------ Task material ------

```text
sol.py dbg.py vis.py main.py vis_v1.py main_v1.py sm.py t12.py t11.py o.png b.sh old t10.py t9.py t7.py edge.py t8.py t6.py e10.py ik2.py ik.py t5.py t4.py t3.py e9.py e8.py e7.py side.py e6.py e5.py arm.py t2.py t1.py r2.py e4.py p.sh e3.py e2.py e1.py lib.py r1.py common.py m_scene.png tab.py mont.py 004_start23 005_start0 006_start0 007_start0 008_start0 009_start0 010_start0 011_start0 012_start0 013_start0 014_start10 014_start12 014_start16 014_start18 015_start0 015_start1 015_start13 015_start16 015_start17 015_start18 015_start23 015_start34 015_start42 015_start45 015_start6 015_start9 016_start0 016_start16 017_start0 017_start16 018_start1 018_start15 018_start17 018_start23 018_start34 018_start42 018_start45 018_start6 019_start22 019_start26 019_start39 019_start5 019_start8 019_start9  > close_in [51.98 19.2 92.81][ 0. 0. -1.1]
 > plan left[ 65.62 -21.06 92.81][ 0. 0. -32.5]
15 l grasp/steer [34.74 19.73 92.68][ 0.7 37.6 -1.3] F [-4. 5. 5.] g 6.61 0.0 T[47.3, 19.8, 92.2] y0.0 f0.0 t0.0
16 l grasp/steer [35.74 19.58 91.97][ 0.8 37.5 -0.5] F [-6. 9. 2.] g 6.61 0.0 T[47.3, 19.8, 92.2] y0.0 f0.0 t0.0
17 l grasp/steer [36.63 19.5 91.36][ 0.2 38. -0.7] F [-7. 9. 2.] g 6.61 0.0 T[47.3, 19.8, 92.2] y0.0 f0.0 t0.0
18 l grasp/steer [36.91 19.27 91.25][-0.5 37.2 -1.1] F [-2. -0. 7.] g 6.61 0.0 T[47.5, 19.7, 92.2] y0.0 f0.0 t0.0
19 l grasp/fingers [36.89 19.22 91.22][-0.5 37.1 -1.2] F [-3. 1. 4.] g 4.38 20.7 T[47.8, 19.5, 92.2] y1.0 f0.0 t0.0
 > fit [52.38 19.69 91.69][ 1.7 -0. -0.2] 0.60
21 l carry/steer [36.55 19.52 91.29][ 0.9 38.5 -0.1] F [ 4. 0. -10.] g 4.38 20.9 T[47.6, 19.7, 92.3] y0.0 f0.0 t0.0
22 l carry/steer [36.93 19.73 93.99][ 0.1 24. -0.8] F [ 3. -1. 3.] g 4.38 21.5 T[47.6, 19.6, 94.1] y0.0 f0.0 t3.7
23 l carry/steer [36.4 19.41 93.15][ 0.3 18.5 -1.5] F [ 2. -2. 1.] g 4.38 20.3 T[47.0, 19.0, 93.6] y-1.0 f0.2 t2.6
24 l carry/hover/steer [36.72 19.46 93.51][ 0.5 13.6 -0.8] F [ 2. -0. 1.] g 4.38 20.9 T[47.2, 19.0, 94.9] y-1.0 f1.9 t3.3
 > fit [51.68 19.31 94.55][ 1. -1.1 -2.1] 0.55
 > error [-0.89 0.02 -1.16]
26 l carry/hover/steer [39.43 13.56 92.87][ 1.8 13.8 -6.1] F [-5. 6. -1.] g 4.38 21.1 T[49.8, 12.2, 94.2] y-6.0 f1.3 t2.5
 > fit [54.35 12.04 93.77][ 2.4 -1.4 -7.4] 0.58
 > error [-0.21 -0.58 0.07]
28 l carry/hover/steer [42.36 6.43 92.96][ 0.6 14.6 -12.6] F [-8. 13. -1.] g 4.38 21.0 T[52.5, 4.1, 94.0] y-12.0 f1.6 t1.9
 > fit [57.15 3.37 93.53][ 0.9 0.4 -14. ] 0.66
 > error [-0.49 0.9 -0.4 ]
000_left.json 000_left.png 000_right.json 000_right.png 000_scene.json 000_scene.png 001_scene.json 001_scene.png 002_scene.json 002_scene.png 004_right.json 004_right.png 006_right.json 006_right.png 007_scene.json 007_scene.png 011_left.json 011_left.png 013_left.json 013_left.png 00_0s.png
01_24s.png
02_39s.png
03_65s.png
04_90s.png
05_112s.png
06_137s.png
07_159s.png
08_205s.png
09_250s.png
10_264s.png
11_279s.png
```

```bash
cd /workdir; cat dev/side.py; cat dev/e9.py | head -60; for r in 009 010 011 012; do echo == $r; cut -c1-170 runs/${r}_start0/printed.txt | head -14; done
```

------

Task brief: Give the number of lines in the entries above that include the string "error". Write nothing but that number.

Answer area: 3